Они говорили о жизни, которая уже не казалась Исааку Осиповичу мрачной.

«В стране, где мои песни распевает каждый встречный, я не могу себе позволить думать только о музыке», — мог бы сказать Исаак Осипович. Но такие вещи Дунаевский не говорил никогда, даже негодуя.

Он опустил партитуру на пол, подавив мимолетное опасение: можно ли вот так, без присмотра, оставить ноты на полу в какой-то избе, и, рывком поднявшись со стула, шагнул к жене, обнял, прижался щекой к щеке, говоря:

— Что еще за чепуха такая? Конечно, нужно! Поедем пообедаем в городе.

Это было его неизменное средство избежать горестей, которые не поддавались сублимации с помощью дирижерской палочки.

— Но ведь дома обед уже… — Она отступила на шаг, она колебалась.

— Нет, нет и еще раз нет, — деспотически прервал он ее. — Ступай оденься. Мы едем обедать в город.

Яркий свет, нереальный блеск пустых еще тарелок, люди в зале, переглядывающиеся, узнавшие знаменитого композитора. Событие в их жизни, о котором будут вспоминать завтра, и через неделю, и, может быть, через год. Воспоминание об этом вечере будет поддерживать их в безрадостную минуту, будто сам Иоганн Штраус явился посидеть среди них. Скрытая ирония и печаль легли маленькой складкой в углу его рта. Он окончательно пришел в себя. Но образ Зинаиды Сергеевны не отпускал. Наталья Николаевна куда-то отступила. Это было открытием для Исаака Осиповича.
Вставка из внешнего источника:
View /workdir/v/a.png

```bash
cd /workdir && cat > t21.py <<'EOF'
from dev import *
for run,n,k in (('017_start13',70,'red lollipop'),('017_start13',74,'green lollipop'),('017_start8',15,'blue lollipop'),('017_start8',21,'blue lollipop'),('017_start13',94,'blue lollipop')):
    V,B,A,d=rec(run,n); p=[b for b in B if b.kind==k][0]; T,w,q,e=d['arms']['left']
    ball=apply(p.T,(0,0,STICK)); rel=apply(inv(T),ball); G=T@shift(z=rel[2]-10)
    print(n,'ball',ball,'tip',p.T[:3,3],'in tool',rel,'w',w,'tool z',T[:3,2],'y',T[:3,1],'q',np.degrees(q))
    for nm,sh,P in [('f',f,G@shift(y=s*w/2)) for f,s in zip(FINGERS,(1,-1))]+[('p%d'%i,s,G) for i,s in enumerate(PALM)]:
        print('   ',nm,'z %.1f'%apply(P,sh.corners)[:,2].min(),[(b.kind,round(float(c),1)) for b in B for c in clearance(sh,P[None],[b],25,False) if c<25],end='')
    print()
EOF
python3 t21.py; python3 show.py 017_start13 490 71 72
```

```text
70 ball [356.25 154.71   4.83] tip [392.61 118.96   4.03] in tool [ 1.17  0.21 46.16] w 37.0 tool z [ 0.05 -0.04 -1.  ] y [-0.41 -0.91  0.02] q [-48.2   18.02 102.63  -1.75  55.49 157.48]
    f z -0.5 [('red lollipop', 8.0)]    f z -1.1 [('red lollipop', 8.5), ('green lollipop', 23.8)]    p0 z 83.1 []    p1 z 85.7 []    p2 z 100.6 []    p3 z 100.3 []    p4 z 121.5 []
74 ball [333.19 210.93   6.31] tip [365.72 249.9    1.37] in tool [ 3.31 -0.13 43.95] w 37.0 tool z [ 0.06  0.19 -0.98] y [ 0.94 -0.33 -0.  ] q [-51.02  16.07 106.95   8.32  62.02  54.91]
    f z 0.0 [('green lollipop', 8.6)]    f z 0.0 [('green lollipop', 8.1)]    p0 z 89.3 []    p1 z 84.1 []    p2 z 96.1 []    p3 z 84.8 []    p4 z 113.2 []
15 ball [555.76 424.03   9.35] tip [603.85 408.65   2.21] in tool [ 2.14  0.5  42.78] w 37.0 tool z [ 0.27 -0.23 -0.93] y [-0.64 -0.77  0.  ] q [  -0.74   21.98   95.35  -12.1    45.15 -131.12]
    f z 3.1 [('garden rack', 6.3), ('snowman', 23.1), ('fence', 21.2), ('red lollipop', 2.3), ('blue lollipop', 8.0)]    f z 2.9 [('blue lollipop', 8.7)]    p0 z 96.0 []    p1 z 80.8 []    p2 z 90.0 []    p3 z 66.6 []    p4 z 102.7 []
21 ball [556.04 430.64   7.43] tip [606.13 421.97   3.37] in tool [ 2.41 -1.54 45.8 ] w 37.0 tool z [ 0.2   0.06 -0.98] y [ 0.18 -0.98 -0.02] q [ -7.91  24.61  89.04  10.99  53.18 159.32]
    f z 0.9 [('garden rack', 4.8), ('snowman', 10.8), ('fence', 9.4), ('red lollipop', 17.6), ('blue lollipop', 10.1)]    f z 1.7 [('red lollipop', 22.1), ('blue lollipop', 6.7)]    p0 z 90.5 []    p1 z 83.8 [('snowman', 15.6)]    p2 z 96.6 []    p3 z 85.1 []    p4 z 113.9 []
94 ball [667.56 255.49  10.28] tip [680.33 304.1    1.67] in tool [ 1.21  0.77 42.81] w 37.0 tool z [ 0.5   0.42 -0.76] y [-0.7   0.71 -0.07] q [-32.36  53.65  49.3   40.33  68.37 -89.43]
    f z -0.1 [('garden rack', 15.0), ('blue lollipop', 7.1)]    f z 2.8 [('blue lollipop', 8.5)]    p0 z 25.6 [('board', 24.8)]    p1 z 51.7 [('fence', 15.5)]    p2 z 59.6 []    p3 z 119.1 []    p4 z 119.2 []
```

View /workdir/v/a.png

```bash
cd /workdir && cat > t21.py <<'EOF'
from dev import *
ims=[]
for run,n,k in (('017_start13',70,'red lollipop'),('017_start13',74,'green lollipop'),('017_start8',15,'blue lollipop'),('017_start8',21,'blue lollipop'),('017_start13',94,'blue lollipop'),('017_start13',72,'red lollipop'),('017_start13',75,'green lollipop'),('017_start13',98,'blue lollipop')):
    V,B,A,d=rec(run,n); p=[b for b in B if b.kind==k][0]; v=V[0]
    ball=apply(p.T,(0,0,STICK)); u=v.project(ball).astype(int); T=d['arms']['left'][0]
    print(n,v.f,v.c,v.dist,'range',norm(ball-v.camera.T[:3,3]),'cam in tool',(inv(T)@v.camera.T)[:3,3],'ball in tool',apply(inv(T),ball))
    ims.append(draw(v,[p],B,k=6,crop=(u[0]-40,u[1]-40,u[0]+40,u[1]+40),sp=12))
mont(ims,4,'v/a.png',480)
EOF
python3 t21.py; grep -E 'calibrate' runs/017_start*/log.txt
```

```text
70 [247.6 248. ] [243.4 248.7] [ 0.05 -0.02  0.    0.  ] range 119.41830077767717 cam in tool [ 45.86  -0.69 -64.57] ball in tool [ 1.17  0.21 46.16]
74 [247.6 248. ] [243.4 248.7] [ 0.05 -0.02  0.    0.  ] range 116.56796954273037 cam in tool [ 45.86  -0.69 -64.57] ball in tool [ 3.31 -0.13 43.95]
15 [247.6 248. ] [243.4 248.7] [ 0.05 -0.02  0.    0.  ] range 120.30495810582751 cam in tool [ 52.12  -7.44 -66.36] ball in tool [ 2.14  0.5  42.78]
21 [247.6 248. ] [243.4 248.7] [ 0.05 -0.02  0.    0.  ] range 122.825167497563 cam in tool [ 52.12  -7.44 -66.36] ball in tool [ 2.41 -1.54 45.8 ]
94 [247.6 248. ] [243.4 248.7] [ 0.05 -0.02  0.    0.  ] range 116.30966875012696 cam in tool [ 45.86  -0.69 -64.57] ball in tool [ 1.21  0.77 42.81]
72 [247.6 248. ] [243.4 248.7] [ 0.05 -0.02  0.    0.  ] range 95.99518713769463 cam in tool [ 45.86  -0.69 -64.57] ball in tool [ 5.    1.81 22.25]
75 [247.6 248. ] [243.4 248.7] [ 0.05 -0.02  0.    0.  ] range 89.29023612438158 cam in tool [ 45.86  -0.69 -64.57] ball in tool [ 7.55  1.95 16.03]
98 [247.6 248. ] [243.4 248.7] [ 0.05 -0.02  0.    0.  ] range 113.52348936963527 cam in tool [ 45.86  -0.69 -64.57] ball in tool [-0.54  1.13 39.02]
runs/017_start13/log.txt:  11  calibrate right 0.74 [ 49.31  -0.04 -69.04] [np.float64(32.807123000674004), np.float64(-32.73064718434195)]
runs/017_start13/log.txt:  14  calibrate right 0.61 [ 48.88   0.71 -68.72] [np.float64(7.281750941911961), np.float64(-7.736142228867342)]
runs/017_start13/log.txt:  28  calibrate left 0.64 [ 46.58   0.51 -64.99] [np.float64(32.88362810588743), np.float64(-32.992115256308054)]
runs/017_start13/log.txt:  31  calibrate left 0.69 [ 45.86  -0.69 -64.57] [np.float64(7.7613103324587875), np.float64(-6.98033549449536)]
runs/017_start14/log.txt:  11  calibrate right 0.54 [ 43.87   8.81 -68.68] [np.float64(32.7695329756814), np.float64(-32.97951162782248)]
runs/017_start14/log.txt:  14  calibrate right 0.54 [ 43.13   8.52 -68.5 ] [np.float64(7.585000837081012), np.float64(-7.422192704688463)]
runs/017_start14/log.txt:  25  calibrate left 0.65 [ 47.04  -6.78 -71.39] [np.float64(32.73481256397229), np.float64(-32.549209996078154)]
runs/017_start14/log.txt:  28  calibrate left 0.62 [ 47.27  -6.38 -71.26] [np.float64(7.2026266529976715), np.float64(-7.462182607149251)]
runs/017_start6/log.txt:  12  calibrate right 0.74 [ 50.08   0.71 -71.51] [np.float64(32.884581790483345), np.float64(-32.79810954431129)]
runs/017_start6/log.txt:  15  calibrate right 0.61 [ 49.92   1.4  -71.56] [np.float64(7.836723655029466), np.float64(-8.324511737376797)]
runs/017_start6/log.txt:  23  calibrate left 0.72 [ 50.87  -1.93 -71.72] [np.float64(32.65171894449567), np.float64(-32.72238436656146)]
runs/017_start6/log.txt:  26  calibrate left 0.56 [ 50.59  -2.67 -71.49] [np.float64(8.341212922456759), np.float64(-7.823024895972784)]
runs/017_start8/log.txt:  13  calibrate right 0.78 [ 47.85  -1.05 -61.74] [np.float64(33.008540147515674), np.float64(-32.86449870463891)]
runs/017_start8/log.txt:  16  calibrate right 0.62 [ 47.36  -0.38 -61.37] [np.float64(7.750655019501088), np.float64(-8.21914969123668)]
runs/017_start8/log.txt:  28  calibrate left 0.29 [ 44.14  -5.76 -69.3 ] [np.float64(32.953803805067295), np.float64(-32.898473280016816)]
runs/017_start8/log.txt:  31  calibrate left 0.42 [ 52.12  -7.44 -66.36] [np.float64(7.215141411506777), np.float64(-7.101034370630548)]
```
В августе 1934 года, еще до выхода, фильм «Веселые ребята» показали в программе лучших советских фильмов на Втором международном кинофестивале в Венеции. Как всегда, на «праздник жизни» поехали Григорий Александров и Борис Шумяцкий, а Исааку Дунаевскому достались тяжелые рабочие будни. Шумяцкий очень постарался сделать все возможное, чтобы советские фильмы были замечены на биеннале. В дело пошли не только художественные средства, но и политические. С помощью дипломатии, нажав на нужные пружинки, советские люди в смокингах добились самого главного — золотого кубка за представленную ими в целом кинопрограмму. В круглых металлических коробках с кинопленками назад в СССР на замшелом «кукурузнике» улетали фильмы-победители: документальная лента «Челюскин» (музыку к которой отказался писать Исаак Дунаевский), «Гроза» Островского режиссера Владимира Петрова, «Петербургская ночь» Григория Рошаля и комедия «Веселые ребята» (в европейском прокате ее назвали «Москва смеется»). Левацки настроенная часть жюри восторженно отзывалась обо всех фильмах. Естественно, что «Веселые ребята» понравились больше всего. Назад вернулись победителями.

Шумяцкий лично доложил об успехе Сталину. В докладе, как мог, выпячивал достоинства каждой ленты, а «Веселых ребят» — особенно, надеясь, что ее создание вменят ему в заслугу. Фильм одновременно был и его надеждой, и козырным ходом.